Epidemiologists and laboratory scientists should communicate frequently to make strategic decisions about which clinical specimens should be genotyped. CDC recommends that jurisdictions submit specimens for sequencing from all sporadic cases, cases from new outbreaks (<1 incubation period), and patients with specific characteristics (Table 1) that could help inform local responses and national surveillance. To monitor ongoing established outbreaks, a maximum of 5 specimens per week from these outbreaks should be sent to a VPD-RC or CDC for sequencing. Jurisdictions that perform mumps RT-PCR testing at their state or local public health laboratories should also send RT-PCR–positive specimens to monitor new or ongoing outbreaks as well as specimens from patients described in Table 1 to a VPD-RC or CDC for sequencing. CDC or the VPD-RCs may sequence other regions of the mumps genome in addition to the SH gene to provide increased resolution for tracking transmission pathways.

Jurisdictions should be sure to include complete case IDs, specimen IDs, and patient demographics with the specimen to ensure patient data can be linked to laboratory data by CDC and the VPD-RC.

Priority patients for sequencing
Table: Priority patients for sequencing
Patients with parotitis, salivary gland swelling, oophoritis, or orchitis who are not epidemiologically linked to a confirmed or probable mumps case-patient (sporadic cases)
Patients with aseptic meningitis, encephalitis, hearing loss, mastitis, or pancreatitis in the absence of parotitis, salivary gland swelling, oophoritis, or orchitis (severe mumps complications)
Patients who traveled internationally during their likely incubation period (12–25 days prior to onset)
Patients with recurrent parotitis (submit samples from both occurrences when possible)
Patient who received ≥3 doses of MMR more than 28 days before symptom onset
Cases from outbreaks that spread to new settings (e.g., cases that spread from a university to the surrounding community)

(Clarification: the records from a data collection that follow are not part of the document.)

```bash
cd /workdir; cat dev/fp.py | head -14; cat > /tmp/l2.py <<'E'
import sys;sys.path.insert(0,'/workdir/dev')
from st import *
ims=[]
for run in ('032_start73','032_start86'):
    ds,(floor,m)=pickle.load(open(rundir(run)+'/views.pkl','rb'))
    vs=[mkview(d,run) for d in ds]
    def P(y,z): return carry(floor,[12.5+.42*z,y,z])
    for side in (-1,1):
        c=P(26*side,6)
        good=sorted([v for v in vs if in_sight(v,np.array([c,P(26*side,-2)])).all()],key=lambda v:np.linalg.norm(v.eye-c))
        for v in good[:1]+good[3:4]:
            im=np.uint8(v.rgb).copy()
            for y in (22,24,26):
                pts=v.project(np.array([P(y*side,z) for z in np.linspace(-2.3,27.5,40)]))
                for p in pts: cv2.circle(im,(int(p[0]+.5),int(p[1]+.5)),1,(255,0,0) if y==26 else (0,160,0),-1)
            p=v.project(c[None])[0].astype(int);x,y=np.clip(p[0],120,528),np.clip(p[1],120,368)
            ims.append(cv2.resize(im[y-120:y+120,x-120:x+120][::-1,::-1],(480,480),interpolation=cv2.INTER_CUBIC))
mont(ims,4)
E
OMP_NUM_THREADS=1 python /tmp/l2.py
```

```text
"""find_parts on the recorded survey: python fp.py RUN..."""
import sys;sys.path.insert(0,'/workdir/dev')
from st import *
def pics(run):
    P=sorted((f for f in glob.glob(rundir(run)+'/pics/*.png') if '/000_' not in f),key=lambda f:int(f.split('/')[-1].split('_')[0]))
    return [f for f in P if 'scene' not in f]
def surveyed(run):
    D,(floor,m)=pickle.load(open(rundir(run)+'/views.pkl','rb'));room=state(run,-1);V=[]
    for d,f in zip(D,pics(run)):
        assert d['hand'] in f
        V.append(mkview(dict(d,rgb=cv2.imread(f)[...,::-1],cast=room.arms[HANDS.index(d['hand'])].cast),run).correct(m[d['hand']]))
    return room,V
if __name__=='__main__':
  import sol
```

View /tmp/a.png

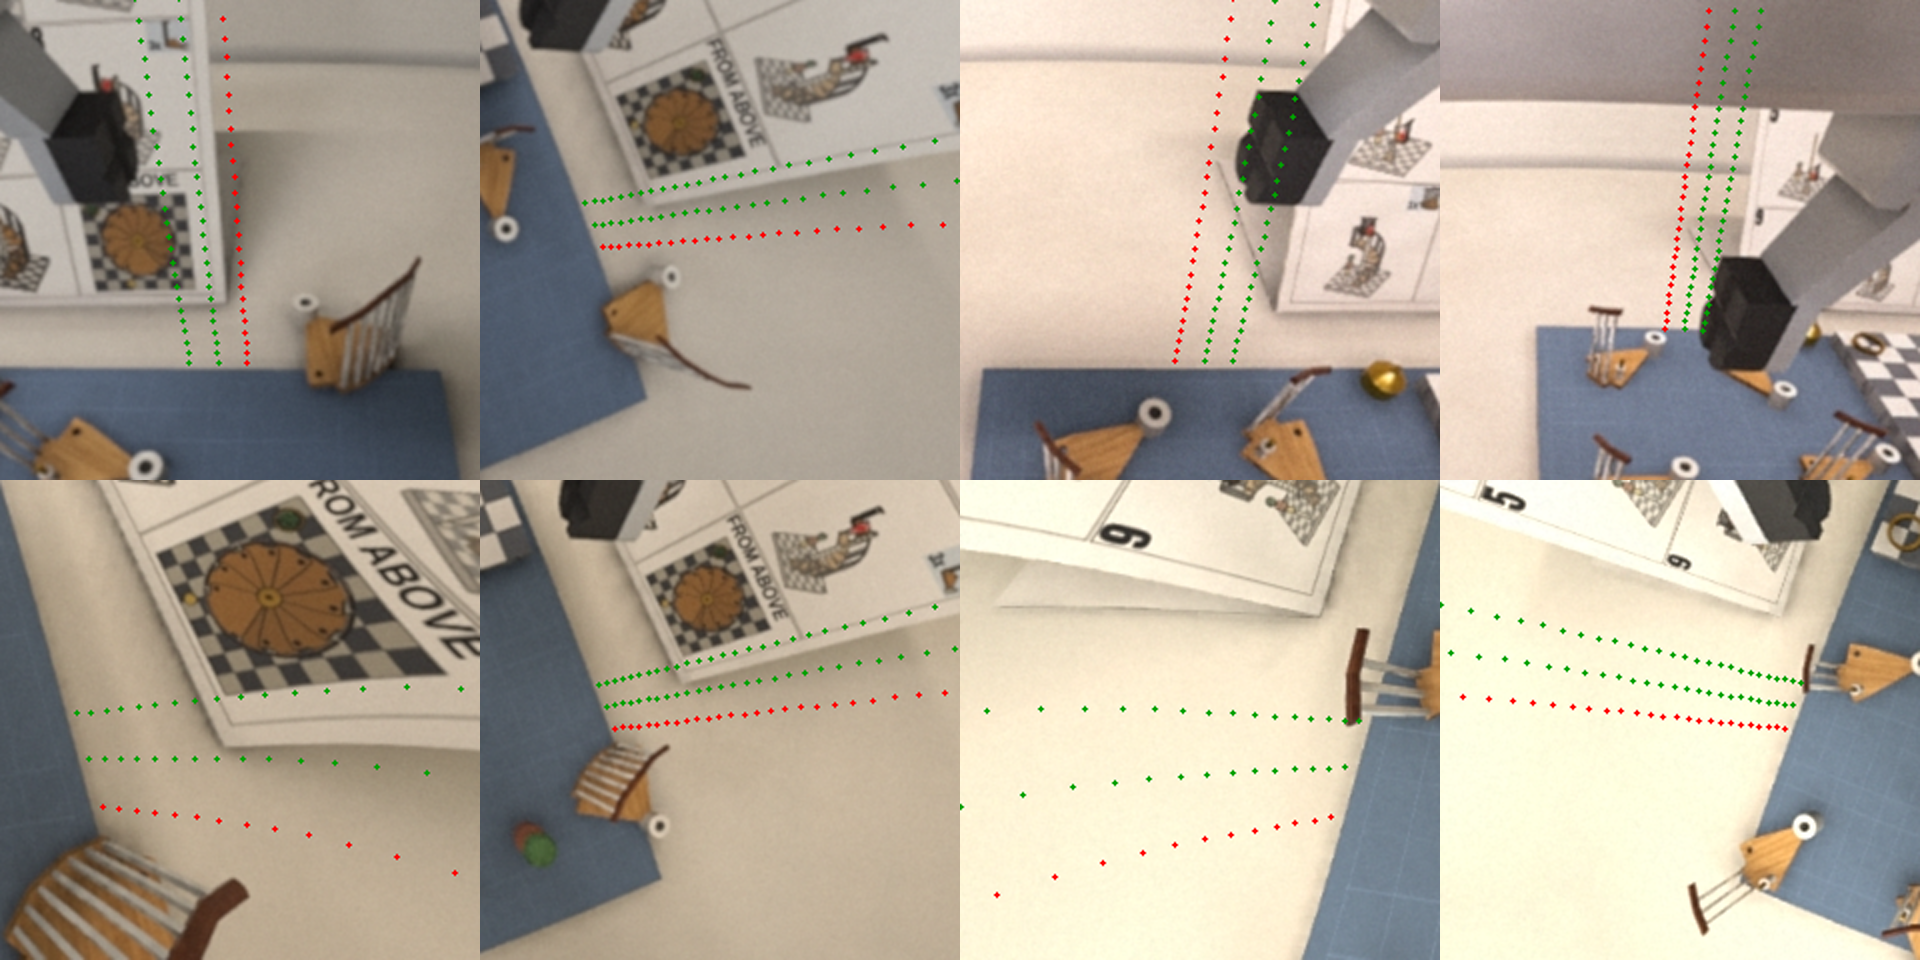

This guidance is intended to help jurisdictions provide clear messages to providers and save testing resources at the local, state, and federal levels. To learn more about the VPD-RCs, to see if your jurisdiction is enrolled, or to learn how to enroll, visit the APHL websiteexternal icon.

Appendix 1: Consultation Questionnaire

On the consultation phone call, please be prepared to discuss or provide the following:

  1. Describe your current mumps situation.
    1. Send epi-curve (if possible).
    2. What is your current case definition?
      1. Are there specific groups or populations involved?
      2. Is there a specific geographic area involved?
      3. What is the timeframe?
    3. When do you consider a case epi-linked?
    4. How many confirmed cases?
    5. How many probable cases?
      1. How have those been determined: serology or epi-linked?
    6. How many suspect cases?
      1. Why are they considered suspect and not probable?
    7. Are you considering recommending a third dose of measles, mumps, and rubella (MMR) vaccine for those at increased risk?
    8. Is your laboratory able to test for mumps?
      1. If testing with quantitative reverse transcription polymerase chain reaction (RT-PCR), what factors are used when deciding to test in-house versus using a Vaccine Preventable Disease Reference Center (VPD-RC)?
      2. What tests have been validated in your laboratory, for what type of specimens?
      3. Does the state or local laboratory perform mumps genotyping or are RT-PCR positive samples forwarded to CDC or the VPD-RCs?
    9. Do you perform testing on all specimens received from providers?
      1. If not, how do you decide who should be tested?

How do the epidemiologists and laboratorians communicate about testing and share results?